Os novos governantes, a exemplo dos antigos, continuaram a iludi-los, fazendo apenas o que lhes interessava, não se importando com os seus desejos. Tinham uma estranha mania de achar que o povo era um caixa sem fundo e passavam a vida aumentando seus gastos, enquanto o povo tinha que reduzir o seu consumo. Com o tempo, o povo percebeu que a sua economia não era para ser poupada e para seu uso, mas para ser transferida aos governantes, no momento certo, para cobrir o seu caixa sem fundo. Isso ocorria sistematicamente e o povo, mesmo não gostando, acatava. Era um povo com vocação eterna para cordeirinho.

Eles nunca tinham sido ensinados a se defender, a reagir e ter amor próprio, e bem por isso só conseguiam reclamar baixinho. Nunca pensaram em ir até a ilha, reunindo suas forças, para cobrar dos seus governantes melhor gestão.
Uma das vontades do povo é que os faraós saíssem de sua ilha, não apenas para irem à suas enormes e bonitas pirâmides, ou para outras faraolândias, mas para seu país, para conhecer seu modo de vida, suas necessidades, e entender porque deviam proceder a algumas reformas.

O povo queria apenas respeito, e nem se importaria com os gastos extras dos seus governantes-donos, conquanto tivessem, pelo menos, uma dentadura e um frango à mesa todos os dias.
Mas, para maior desespero, ao invés das melhorias, a cada dia a situação piorava e os governantes pensavam menos no povo e mais nos seus privilégios, tipo “não pense em que os seus governantes podem fazer por você, mas o que você pode fazer por seus governantes”.

Às vezes apareciam alguns pequenos escândalos que envolviam os poderosos. Diante disso, depois de muito pensar, foi criado, pela sua poderosa ciência, um interessante animal, o bode expiatório, que começou a resolver todos os problemas. Era só puni-lo e pronto, que o problema estaria resolvido.

Quanto a heróis, um dos seus, e muito conhecido, era Marco Polo, um italiano, do século 14, que havia viajado pelo Oriente e, numa de suas andanças, tinha descoberto e levado para seu país o macarrão, que manipulado deu origem à pizza.
Era a solução que os faraós procuravam, e acharam.
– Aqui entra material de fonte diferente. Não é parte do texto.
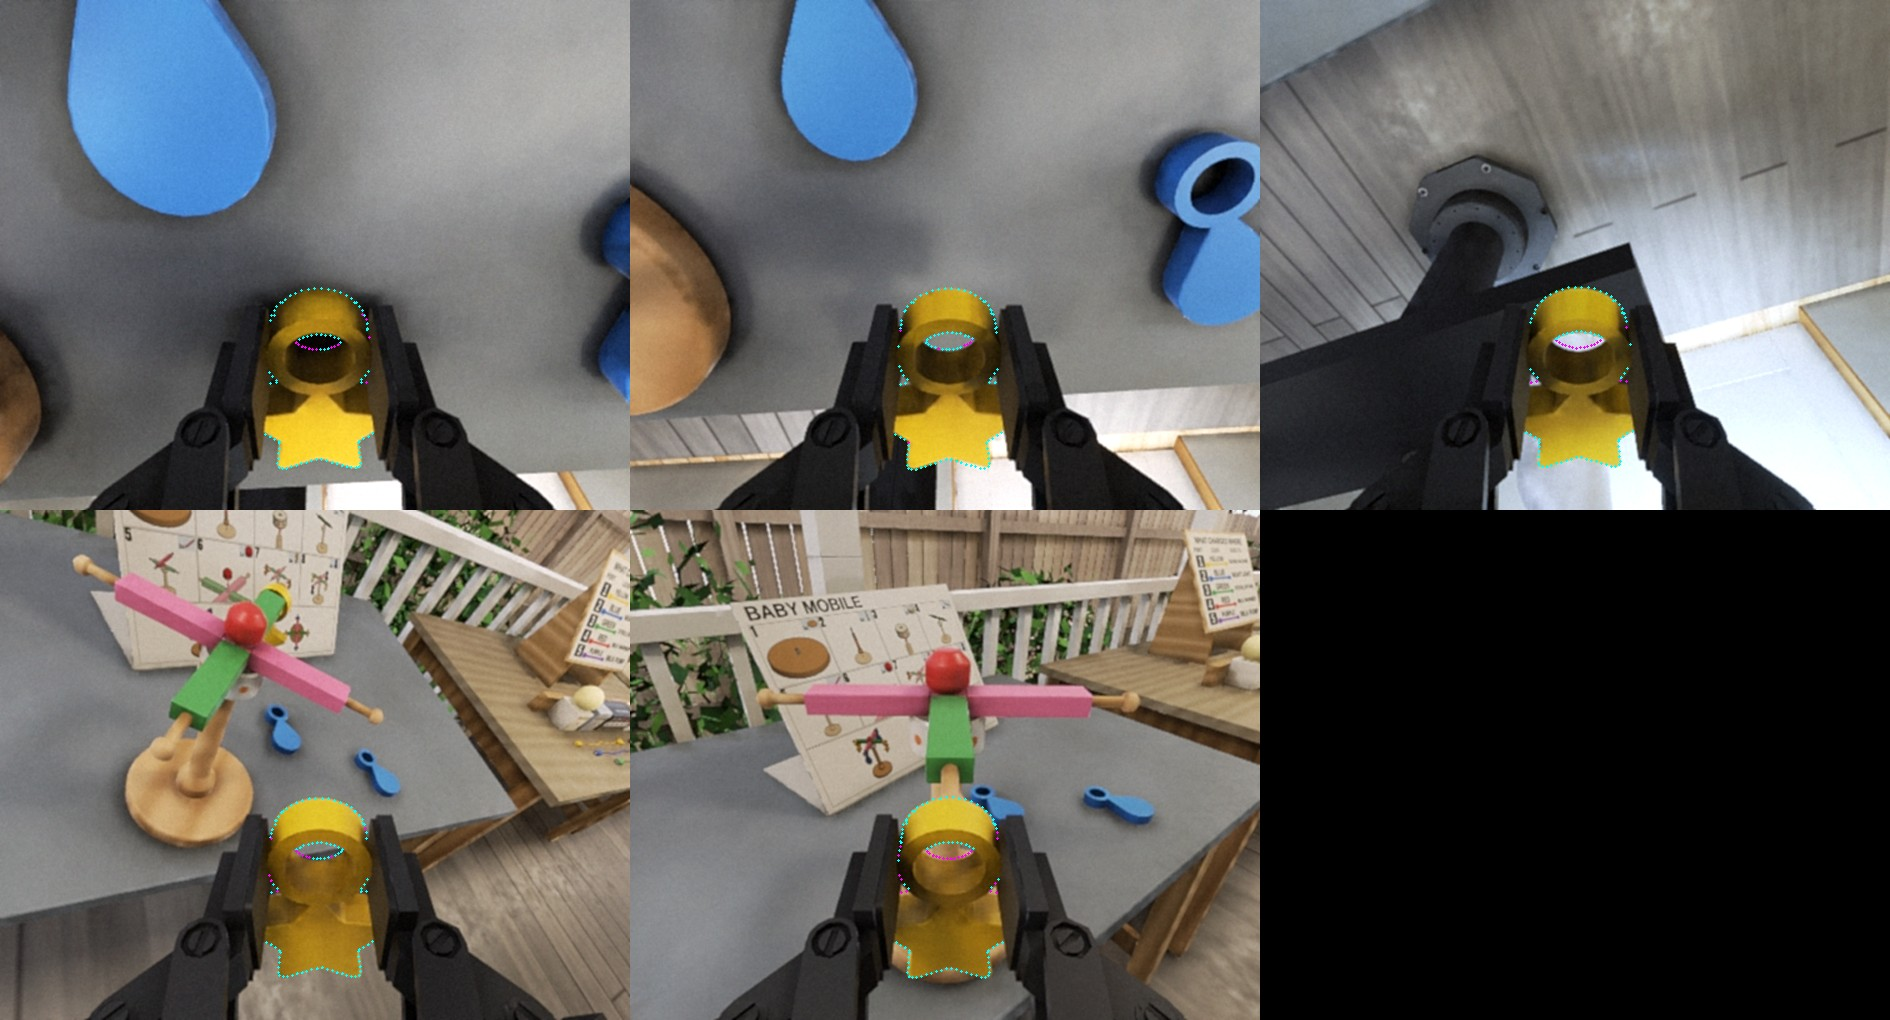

Agora já tinham algo em que todos os problemas poderiam terminar, e ficou quase impossível pensar na vida sem esse maravilhoso objeto, pois sem ele nenhum de seus problemas poderia ser resolvido.

Outra interessante criação dos faraós foi o bode na sala, história que vem se repetindo há tanto tempo e é muita conhecida e utilizada ainda hoje. Ultimamente o povo tentou algumas manifestações, mas, parece que já passaram e tudo continuará como dantes no quartel de Abrantes.
Bertrand Russel: a principal causa dos problemas do mundo de hoje é que os obtusos estão seguríssimos de si, enquanto os inteligentes estão cheios de dúvidas.

Artigo publicado no jornal DCI, em agosto de 2013.